Static, then Danny’s voice came through the earpiece. “We see you, boss. Two blocks ahead.”
“Set the trap at the alley. It’s narrow enough to bottleneck them.”
“Understood.”
The car screeched off the bridge, barreling into the labyrinthine streets of the south riverbank. Milano blurred by in streaks of yellow light and shadow. Another gunshot cracked. Kathleen flinched but didn’t scream this time. Her hand gripped his arm, steady, defiant.
Matteo’s voice was tight. “They’re still gaining!”
“Keep going,” Enzo ordered. “They’ll have one shot at us, no more.”
They rounded a final corner, tires slipping on the wet stones. The back end of the car fishtailed with a sickening lurch, slowing their forward momentum. As Matteo cranked the wheel hard, Enzo spotted his men, two black SUVs positioned across the narrow mouth of an alley.

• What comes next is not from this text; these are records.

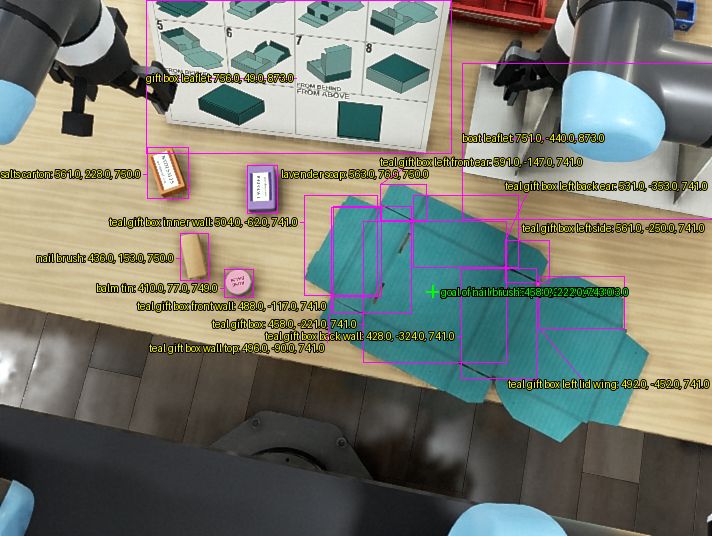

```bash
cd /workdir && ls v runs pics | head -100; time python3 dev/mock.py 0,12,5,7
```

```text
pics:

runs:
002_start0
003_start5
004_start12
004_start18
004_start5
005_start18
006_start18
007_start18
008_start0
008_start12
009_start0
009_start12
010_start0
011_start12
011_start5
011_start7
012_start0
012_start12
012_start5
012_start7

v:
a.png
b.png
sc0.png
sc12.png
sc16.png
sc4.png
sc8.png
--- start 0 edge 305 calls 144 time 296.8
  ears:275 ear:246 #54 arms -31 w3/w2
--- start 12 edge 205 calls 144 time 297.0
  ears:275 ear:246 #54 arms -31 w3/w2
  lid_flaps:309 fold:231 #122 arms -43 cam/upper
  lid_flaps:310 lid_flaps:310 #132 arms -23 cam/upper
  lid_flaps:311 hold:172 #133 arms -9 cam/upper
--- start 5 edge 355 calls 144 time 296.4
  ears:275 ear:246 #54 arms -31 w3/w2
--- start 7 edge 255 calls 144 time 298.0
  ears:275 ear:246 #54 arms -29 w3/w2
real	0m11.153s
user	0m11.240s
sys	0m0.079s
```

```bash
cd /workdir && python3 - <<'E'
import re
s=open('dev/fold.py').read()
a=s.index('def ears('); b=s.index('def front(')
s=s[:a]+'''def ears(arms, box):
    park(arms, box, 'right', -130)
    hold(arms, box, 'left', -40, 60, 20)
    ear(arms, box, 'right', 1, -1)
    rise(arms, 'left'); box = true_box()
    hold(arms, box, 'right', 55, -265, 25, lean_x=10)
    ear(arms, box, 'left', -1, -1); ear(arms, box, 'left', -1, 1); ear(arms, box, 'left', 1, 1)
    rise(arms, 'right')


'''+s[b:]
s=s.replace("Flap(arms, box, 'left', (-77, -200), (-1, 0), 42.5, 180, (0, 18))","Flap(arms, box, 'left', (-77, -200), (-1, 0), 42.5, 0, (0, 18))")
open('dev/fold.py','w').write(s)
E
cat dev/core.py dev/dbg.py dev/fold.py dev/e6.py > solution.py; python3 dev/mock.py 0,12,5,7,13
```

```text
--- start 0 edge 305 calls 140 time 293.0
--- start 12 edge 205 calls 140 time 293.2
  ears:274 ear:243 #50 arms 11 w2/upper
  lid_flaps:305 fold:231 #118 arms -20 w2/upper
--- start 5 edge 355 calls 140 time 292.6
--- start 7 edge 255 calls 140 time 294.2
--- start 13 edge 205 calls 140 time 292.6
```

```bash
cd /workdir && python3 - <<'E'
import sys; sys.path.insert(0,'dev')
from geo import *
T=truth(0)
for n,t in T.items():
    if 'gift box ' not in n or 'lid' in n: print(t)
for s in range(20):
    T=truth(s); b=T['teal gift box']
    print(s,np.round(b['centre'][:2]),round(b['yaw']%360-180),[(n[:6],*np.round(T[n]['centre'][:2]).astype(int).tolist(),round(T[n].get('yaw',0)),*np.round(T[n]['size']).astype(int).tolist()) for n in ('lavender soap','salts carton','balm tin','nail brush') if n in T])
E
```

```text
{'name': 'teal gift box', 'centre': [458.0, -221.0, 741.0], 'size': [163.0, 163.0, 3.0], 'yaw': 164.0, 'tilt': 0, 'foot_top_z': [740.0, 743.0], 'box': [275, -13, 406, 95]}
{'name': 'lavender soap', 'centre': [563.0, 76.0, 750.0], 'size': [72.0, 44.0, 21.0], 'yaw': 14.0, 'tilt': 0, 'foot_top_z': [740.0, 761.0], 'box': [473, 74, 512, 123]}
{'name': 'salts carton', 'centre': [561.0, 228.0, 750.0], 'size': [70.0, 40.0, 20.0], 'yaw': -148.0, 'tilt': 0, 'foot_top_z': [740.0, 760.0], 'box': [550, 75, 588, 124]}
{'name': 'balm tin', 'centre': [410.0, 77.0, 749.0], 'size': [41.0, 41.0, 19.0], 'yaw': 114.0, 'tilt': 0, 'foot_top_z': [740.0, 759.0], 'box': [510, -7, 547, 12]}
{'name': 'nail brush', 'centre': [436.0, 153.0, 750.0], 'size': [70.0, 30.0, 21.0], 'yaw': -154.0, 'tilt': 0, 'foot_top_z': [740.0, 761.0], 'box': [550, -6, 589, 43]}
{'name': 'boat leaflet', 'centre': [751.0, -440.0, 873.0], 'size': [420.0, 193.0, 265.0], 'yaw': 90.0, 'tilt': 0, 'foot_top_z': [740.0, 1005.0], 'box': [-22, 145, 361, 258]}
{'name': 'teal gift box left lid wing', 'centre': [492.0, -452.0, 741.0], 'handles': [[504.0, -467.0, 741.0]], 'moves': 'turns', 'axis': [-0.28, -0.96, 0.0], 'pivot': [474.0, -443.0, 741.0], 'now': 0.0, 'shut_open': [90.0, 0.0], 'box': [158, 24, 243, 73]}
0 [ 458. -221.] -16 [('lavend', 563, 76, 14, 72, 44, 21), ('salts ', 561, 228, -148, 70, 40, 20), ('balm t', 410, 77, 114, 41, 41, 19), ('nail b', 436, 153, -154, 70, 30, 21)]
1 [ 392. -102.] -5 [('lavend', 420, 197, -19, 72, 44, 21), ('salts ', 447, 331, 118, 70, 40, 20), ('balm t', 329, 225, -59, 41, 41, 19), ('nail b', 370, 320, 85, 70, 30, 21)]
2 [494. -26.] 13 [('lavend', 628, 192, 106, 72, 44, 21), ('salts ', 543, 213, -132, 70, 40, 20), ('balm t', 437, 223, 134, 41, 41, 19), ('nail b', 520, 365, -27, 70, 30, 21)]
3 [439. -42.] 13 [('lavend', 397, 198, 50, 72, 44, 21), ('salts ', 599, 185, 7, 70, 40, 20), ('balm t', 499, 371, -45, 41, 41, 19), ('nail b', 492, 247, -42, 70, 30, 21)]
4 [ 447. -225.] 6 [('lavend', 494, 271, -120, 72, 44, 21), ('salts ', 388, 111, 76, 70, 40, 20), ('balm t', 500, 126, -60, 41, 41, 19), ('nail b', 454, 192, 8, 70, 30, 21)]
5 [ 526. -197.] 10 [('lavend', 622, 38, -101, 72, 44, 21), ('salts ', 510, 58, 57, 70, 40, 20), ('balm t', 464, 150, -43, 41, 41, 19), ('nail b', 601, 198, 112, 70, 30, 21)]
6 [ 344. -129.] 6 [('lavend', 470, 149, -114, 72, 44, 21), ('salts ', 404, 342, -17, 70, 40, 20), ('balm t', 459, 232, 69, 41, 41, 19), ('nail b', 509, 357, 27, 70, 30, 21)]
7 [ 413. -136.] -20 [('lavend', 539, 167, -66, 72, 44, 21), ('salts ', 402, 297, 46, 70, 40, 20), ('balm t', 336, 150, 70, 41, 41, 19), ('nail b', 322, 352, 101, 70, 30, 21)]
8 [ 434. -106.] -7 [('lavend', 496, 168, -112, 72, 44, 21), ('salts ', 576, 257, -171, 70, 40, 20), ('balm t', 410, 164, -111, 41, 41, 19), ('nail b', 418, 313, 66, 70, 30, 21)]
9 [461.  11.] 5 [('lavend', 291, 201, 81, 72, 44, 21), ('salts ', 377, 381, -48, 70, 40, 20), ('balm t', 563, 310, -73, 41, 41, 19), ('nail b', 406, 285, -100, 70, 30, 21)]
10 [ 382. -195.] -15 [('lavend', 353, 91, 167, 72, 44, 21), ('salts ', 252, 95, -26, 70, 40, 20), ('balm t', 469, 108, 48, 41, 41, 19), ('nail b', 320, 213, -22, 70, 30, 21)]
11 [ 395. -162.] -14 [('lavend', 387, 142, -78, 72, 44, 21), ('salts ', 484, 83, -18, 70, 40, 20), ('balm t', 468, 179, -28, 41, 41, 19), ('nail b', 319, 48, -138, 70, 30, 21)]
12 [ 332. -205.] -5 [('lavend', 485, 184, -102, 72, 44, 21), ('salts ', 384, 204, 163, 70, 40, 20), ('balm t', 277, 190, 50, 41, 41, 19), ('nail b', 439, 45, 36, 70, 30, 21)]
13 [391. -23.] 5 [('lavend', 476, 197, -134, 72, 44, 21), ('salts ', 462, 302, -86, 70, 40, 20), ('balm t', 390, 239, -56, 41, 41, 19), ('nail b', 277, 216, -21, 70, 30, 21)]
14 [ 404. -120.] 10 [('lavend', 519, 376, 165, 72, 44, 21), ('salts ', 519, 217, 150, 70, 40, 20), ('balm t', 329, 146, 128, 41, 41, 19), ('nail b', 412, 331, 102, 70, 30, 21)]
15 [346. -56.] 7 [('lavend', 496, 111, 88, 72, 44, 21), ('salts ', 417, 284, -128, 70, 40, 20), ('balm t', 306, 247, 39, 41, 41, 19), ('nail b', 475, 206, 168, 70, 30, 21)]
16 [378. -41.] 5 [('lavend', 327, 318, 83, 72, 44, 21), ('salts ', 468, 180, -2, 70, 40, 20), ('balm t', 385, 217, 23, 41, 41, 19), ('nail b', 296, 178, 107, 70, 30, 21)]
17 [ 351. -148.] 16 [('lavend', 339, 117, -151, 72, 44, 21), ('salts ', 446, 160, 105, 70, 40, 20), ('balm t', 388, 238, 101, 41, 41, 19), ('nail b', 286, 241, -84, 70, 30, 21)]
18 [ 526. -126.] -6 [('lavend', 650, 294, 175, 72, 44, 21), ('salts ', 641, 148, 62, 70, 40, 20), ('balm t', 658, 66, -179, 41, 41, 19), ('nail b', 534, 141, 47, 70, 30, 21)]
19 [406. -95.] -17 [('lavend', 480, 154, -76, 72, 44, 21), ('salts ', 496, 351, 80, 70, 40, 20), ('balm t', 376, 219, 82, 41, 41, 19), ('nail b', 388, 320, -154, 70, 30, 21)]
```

“Go straight through them,” Enzo said.
Matteo didn’t hesitate. The SUVs separated just enough to let their car squeeze through. Behind them, the motorcycles roared into view.
Enzo’s men swung out of cover, weapons drawn.
The night erupted with gunfire. Muzzle flashes lit the alley like lightning.
One of the bikers jerked and fell sideways.
The motorcycle skidded, but the driver caught it and swerved, barely avoiding a wreck, and tore down a side street, disappearing into the maze.
Matteo slammed the brakes. The sedan skidded to a stop behind Enzo’s men. Smoke and dust hung heavy in the air.
Enzo opened his door and stepped out, gun still in hand. His pulse thundered in his ears. The smell of hot metal and gunpowder clung to the night. Danny approached.
“Clean the scene,” he ordered curtly. “Find out who they are.”
Kathleen sat frozen in the back seat, eyes wide but steady, watching him through the shattered glass.
He met her gaze across the chaos. For a long moment, neither of them spoke. Then he holstered his weapon and exhaled.
“They’re not done,” he said quietly. “Whoever sent them—they’ll come again.” His gut roiled. He knew that this was only the beginning. Whatever the hell Kathleen had inadvertently gotten involved in had the power to kill them all.